北海観光節旅行記秋の湯殿山・尾瀬

27. いわき

2015年9月23日(水)

5連休のシルバーウィークも最終日となった。5時20分,宿を発つ。

郡山市は,東日本大震災の後,放射線量が県外の他都市と比べて明らかに高いように見えたが,それによって町が廃れたということはないようで,見た目には震災の影響をまったく感じることができなかった。除染はかなり行われたそうだ。

郡山5:30発→いわき7:08着 磐越東線 いわき行き普通列車

3両編成の気動車はがら空きで発車した。磐越東線は2000年以来15年ぶりの乗車となる。

福島県はもともと日本有数の米どころで,震災前には新潟,北海道,秋田に次ぐ4位の生産量を誇っていたという。震災後はさすがに7位まで落ちたが,このあたりでは普通に米が作られているようだ。福島県産のすべての玄米を対象に行われている全量全袋検査でも,昨年度は基準値越えとなる袋がなかったそうである。

葬儀の花輪は,北海道より一回り大きく地味だ。花輪を屋外に並べるというのも,北海道ではあまりやらない。

あぶくま洞への入り口。いつか行ってみたい。

磐越東線は最高速度が時速100kmとローカル線にしては早く,快調に飛ばしていく。中間地点の小野新町駅からは極端に列車本数が減り,1日6往復の閑散区間となる。

夏井川渓谷,背戸峨廊を控えたお食事処・朝日屋。

 

夏井川渓谷と夏井川第一発電所。発電所は大正5年の設置と古く,最大出力3,700kWという。震災で事故を起こした福島第一原子力発電所の出力の1000分の1にも満たない規模だが,だからといって水力が取るに足らないわけではなく,電気とは本来それだけ貴重なものだと考えなければならない。

沿線の農家に瓦葺は比較的少なく,大船渡線などと比べると素朴な風景だった。

今日は彼岸の中日。車窓に見るお墓には,ほぼすべてに花が供えられていた。

1時間半ほどでいわきに到着。いわき以南の常磐線は震災の年の7月1日時点で完全に復活しており,特急列車も上野,品川行きが多数運転されている。

いわき市は人口約35万人で,我が旭川市と東北以北第3の都市を長年競い合っている。

住んでいる感覚からしても意外に思うが,秋田市,盛岡市,青森市,福島市といった県庁所在地よりも,いわき市,旭川市が頭一つ抜けて人口が多く,東北,北海道では札幌市,仙台市に次ぐ人口を有する都市となっている。

国勢調査の人口で比較すると,1980年に旭川市がいわき市を抜いた後,1995年にいわき市が抜き返し,2005年に再び旭川市が上に出たが,2015年の速報値ではいわき市が349,344人と2010年の調査と比べて何と7,095人の増となり,またまた逆転して3位となることが確実である。
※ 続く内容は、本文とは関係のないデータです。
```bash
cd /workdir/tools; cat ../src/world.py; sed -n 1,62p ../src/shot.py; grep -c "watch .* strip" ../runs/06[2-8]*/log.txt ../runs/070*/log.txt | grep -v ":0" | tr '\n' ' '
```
住民基本台帳をもとにした人口統計では,避難しても住民票を移さない人が多いため,一時期いわき市の人口が減って郡山市が福島県下1位となったとの報道もされたが,原発事故に伴う避難区域からの住民を最も多く受け入れているのはいわき市であり,その実態がようやく今回の国勢調査で反映された結果となった。

駅前を少し歩いて気が付いたのは,まず従業員募集の貼り紙の多さである。人手不足は全国的な傾向だが,一段と激しいように感じた。実際,震災後の福島県の有効求人倍率は,全国屈指の高い状況が続いているいう。たしかに,除染や廃炉,もろもろの復興事業で大勢の人たちが入っている中で,パートタイムの主力となる高校生や主婦は限られているのだから納得のいくことである。

ただ震災後,福島県内から県外に転校した児童,生徒は県全体で20人に1人程度,いわき市においても同程度以下というから,若者がみんな逃げてしまったので人手が足りないという状況ではないようである。

 

観光ポスターも多く目にした。市内のスパリゾートハワイアンズ(旧常磐ハワイアンセンター)も,2011年には入込が落ち込んだものの,翌年は震災前の状況に戻ったという。

 

結局,駅前を少し歩いた程度では,震災を偲ばせるものはほとんどなく,あえて表に出さないようにしているのではないかとさえ思った。気が付いたのは,復興支援バスの案内と住宅再建支援のポスターくらいだった。

しかし,市の人口の1割近くの避難者を受け入れているのだから,相当の影響はあるはずで,病院が混んで困るとか,賠償金に関連する歓楽街での軋轢など,直接の被害を受けた被災地とは異なる鬱屈とした現状があるらしい。